No entanto, apesar da relevância geopolítica e do conteúdo das negociações, a organização do evento passou por dificuldades significativas que comprometeram a experiência de delegações, trabalhadores e visitantes.
Pilares da agenda climática
A COP30 ocorre dez anos após o Acordo de Paris, em um momento decisivo para revisar metas climáticas e acelerar ações concretas para limitar o aquecimento global a 1,5°C. Entre os temas centrais discutidos estavam:
• Financiamento climático
Países em desenvolvimento cobraram o cumprimento — e ampliação — das promessas financeiras feitas por nações ricas. O impasse sobre valores, prazos e mecanismos de desembolso continuou sendo um dos maiores entraves nas negociações.
• Revisão de NDCs (planos nacionais de ação)
Os países deveriam apresentar metas atualizadas de redução de emissões. A avaliação de organizações internacionais é de que a ambição coletiva permanece abaixo do necessário para conter a crise climática.
• Adaptação e resiliência
Houve debate sobre métricas globais de adaptação e sobre como apoiar regiões vulneráveis a incêndios, enchentes, ondas de calor e outros eventos extremos que vêm se intensificando.
• Proteção das florestas e bioeconomia
Por estar na Amazônia, a conferência deu destaque à conservação florestal, aos direitos territoriais de povos indígenas e às cadeias produtivas sustentáveis baseadas na biodiversidade.
• Transição energética justa
O avanço da eliminação progressiva dos combustíveis fósseis voltou a gerar embates, com países exportadores resistindo a compromissos mais rígidos.
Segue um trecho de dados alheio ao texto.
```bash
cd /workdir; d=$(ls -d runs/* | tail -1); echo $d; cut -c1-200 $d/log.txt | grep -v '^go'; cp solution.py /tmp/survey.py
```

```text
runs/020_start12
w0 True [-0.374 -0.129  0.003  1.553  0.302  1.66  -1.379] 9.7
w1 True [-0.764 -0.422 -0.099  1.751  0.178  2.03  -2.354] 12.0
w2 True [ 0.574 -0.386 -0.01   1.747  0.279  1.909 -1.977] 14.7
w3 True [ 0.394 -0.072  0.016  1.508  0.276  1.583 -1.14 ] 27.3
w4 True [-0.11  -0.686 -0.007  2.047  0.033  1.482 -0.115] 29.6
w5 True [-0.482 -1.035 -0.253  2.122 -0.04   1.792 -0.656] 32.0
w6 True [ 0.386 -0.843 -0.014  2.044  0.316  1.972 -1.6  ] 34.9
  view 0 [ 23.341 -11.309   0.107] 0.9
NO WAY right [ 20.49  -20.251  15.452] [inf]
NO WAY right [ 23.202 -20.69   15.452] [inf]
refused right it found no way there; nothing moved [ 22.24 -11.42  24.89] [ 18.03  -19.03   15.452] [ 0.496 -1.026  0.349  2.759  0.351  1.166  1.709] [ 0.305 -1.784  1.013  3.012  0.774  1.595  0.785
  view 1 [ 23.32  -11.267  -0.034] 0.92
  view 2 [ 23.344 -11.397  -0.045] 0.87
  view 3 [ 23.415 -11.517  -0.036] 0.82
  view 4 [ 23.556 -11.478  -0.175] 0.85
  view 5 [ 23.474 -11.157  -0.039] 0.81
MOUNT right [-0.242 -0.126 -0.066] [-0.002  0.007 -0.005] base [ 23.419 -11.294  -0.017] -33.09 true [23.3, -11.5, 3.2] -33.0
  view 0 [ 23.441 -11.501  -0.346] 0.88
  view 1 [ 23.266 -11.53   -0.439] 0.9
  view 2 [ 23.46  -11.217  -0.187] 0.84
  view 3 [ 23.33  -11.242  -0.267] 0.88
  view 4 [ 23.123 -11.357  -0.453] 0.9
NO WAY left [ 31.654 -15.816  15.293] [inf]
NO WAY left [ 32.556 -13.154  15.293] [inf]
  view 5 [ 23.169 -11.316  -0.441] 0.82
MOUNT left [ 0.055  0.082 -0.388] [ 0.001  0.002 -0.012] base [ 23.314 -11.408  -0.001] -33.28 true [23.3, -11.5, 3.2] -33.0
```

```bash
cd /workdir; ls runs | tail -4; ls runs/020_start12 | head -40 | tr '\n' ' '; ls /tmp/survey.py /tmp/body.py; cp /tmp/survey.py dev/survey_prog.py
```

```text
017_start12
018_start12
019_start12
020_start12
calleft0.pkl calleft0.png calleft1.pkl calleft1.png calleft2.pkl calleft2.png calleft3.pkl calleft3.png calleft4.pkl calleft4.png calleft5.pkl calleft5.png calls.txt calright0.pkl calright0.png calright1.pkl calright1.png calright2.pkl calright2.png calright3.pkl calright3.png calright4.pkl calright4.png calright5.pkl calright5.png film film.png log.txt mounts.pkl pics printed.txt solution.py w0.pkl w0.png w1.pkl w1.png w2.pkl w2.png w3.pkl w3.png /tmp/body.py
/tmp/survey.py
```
Apesar da densidade da pauta, a COP30 enfrentou críticas de falta de clareza nos caminhos práticos para implementação das metas acordadas.
Infraestrutura de Belém virou alvo de críticas internacionais
A preparação da cidade para receber um dos maiores eventos multilaterais do mundo foi questionada desde o início. Durante a COP30, alguns problemas se destacaram:
Saneamento e mobilidade
Delegações relataram dificuldades com alagamentos em áreas próximas aos pavilhões, falhas de coleta de lixo e transporte sobrecarregado. O fluxo internacional pressionou uma infraestrutura urbana historicamente limitada.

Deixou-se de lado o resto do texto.